Стиль высокого профессионализма Свердлин органически усвоил еще годы учения. ‹…›.
Принцип, ставший для Свердлина в конце концов основополагающим: актер должен иметь право участвовать в создании художественного целого спектакля или фильма — с начала и до конца общей работы. Без этого — мягко, но настойчиво доказывал Свердлин режиссерам — не может быть актера-художника, возможен лишь актер-ремесленник. Ведя переговоры с кинорежиссерами о своем участии в фильме, он обычно оговаривал право обсуждать сценарий в целом (а не только предложенную роль), право заменить один эпизод другим, если при монтаже произошли какие-либо изменения, право привести свою роль в художественное соответствие с архитектурой целого. При всей своей деликатности и скромности он требовал, настаивал, убеждал: актер не объект для съемок, даже не режиссер своей роли — он должен быть равноправным участником всего замысла. Свердлин утверждал творческое полноправие актера, достоинство артиста-художника, решающего сознательно, аналитично, «инженерно» те же задачи, что и авторы спектакля или фильма. Веру в такое назначение актера, будь он мастером театра или кино, воспитала в нем его юность. ‹…›.
Каждый спектакль становился для Свердлина напряженным психологическим опытом. Я не раз бывал у него за кулисами в Театре имени Вахтангова, потом в Театре имени Маяковского и с интересом наблюдал, как он готовится к выходу на сцену. Он был сосредоточен, немногословен, сдержан и все-таки заметно было, что он охвачен глубинным волнением, ищет способ владеть своими эмоциями, «включать» или «выключать» их по своему желанию.
Его интересовала психотехника восточного театра. Сложные и самые простые секреты поведения на сцене. Однажды за кулисами он продемонстрировал мне, как может актер овладеть вниманием зрителя. Это было похоже на фокус.
— Смотри-ка! — сказал он решительно, тоном экспериментатора, и стал внимательно рассматривать свою руку, словно ожидая от нее какого-то самостоятельного поступка. Это было смешно и все-таки заставило и меня, единственного зрителя, предельно сосредоточиться. Я испытал нечто вроде мгновенного гипноза, хотя настроен был отшутиться.
Выйдя из роли психолога-экспериментатора, Свердлин с улыбкой посмотрел на меня:
— Ну как?

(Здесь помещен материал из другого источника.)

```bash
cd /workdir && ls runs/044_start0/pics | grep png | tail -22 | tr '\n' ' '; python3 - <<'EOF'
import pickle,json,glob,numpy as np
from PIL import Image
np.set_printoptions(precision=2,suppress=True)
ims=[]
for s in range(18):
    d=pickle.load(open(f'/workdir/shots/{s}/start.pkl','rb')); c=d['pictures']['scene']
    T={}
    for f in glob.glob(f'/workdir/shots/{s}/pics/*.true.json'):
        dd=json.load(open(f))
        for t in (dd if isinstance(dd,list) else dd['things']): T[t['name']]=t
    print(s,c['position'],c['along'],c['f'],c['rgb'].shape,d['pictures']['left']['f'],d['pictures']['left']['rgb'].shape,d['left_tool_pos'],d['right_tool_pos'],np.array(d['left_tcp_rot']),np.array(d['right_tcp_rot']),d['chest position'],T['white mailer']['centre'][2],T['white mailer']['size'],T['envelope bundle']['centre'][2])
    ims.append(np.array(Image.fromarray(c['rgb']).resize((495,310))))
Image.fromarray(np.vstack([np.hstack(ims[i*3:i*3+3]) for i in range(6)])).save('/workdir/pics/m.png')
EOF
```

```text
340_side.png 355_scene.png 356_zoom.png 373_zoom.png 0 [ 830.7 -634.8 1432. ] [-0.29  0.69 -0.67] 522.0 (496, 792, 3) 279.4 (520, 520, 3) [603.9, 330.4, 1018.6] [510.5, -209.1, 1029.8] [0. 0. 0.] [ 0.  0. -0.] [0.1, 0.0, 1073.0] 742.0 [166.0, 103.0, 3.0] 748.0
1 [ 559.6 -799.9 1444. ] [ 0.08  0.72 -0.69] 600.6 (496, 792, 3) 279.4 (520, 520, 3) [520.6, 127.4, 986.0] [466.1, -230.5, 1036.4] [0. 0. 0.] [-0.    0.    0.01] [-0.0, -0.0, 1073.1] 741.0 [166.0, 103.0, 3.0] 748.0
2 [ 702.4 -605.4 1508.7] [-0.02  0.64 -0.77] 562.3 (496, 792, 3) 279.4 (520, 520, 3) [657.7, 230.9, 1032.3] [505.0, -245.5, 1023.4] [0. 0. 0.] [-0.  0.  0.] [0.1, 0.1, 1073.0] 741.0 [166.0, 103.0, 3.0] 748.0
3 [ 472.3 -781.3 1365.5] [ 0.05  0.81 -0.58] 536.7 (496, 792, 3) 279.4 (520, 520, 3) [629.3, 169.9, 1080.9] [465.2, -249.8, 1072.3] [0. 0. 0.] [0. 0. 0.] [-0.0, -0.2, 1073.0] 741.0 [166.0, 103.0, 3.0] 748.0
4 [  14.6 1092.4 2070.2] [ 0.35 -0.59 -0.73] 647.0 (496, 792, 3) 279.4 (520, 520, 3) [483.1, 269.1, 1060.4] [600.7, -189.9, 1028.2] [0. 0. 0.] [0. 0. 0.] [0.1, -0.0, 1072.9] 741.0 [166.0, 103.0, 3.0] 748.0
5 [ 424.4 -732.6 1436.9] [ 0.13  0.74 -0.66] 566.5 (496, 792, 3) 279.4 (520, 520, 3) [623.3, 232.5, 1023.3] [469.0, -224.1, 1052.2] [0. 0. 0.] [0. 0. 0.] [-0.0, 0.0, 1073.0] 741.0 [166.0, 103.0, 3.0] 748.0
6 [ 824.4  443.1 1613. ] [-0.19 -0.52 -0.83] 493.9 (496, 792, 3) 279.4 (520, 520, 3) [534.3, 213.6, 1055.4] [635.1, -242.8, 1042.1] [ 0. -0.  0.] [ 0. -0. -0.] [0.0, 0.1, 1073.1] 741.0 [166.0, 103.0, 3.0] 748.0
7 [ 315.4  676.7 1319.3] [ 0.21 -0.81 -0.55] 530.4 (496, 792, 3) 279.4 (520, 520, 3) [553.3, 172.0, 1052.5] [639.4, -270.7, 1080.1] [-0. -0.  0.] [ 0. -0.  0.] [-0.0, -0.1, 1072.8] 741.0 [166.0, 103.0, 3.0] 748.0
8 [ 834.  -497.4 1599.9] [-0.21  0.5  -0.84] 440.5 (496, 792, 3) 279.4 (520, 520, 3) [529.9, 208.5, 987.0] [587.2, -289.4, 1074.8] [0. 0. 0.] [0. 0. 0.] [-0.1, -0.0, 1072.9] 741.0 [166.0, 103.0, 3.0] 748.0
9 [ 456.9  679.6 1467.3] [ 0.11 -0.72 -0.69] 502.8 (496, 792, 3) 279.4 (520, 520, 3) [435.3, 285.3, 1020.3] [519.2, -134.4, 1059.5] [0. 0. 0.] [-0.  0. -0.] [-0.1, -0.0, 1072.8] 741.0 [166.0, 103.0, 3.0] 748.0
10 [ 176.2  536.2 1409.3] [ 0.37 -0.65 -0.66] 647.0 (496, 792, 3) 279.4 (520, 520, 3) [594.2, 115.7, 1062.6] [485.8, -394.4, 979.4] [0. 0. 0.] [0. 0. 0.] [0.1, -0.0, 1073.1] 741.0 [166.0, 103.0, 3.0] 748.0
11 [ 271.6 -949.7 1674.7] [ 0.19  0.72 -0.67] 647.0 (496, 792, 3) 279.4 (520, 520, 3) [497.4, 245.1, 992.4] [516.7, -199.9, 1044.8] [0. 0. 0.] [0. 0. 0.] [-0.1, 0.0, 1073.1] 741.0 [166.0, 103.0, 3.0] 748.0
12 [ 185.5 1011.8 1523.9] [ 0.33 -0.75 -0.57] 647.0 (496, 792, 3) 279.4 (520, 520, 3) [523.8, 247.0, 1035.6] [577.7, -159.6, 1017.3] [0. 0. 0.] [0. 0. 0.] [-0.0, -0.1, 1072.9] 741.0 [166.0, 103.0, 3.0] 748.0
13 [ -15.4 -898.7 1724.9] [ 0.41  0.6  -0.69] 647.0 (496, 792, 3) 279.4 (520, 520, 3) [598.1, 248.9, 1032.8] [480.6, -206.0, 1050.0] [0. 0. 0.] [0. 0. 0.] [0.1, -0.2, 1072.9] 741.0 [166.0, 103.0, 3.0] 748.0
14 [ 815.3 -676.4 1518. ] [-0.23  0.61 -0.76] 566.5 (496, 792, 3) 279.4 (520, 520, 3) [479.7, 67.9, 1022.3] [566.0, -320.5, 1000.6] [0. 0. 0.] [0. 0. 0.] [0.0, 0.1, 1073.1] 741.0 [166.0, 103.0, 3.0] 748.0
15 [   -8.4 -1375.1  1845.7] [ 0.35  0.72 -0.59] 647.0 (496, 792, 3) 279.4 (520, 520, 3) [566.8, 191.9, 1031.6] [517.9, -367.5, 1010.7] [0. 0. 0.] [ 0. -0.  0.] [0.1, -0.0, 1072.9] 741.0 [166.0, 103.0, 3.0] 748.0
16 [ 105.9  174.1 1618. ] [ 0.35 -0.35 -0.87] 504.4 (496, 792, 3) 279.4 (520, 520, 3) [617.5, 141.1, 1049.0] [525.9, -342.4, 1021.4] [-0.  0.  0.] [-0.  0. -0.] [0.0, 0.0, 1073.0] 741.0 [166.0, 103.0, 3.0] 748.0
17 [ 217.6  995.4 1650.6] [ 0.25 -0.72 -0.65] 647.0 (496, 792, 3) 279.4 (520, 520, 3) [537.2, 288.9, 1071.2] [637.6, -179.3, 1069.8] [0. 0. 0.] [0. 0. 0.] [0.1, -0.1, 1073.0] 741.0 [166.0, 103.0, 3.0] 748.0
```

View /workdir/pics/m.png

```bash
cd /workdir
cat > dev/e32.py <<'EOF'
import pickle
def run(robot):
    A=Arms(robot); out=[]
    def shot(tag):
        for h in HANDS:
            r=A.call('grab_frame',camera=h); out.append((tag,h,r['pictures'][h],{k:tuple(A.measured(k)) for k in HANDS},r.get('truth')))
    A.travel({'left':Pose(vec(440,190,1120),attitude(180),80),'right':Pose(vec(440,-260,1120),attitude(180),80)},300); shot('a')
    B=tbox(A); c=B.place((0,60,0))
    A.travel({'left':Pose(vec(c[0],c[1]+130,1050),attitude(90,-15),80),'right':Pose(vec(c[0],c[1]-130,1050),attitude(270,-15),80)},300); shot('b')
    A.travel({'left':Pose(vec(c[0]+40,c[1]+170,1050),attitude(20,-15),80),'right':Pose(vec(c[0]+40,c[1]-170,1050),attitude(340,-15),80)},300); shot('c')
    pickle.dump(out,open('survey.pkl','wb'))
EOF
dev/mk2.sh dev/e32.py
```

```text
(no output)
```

Мог ты оторваться? Этому я научился у одного японского актера. Он заставил меня сосредоточиться, потому что предельно сосредоточился сам. То есть играл в «тайну» с самим собой.
Через месяц или два я увидел его в роли, центральное место в которой занимало долгое раздумье героя. Сцена погружалась в полутьму, в театре воцарялась немыслимо долгая тишина, зал как завороженный следил за Свердлиным, а он медленно убирал со стола книги и бумаги, гасил лишний свет, садился в глубокое кресло и думал, думал. Старые театралы говорили, что еще ни одному актеру не удавалось держать такую долгую, чуть ли не семиминутную паузу.
В антракте я зашел к Льву Наумовичу.
— Ты действуешь так же, как в том «японском» этюде?
— Может быть! улыбнулся Свердлин. ‹…›.
Художественную силу Свердлина невозможно объяснить до конца аналитически. ‹…›. Вглядитесь в глаза циничного японского офицера-оккупанта, неистово жадного кулака-чукчи, восточного мудреца, гордого монгольского воина-революционера, добродушного рубахи-парня военного корреспондента — можете ли вы представить себе, что это одни и те же глаза?
Глаза, как известно, не загримируешь. У Свердлина они изменялись изнутри. Чем это можно объяснить? Чудом. Больше ничем.
Варшавский Я. Понять все до конца... // Лев Свердлин: Статьи. Воспоминания. М.: Искусство, 1979.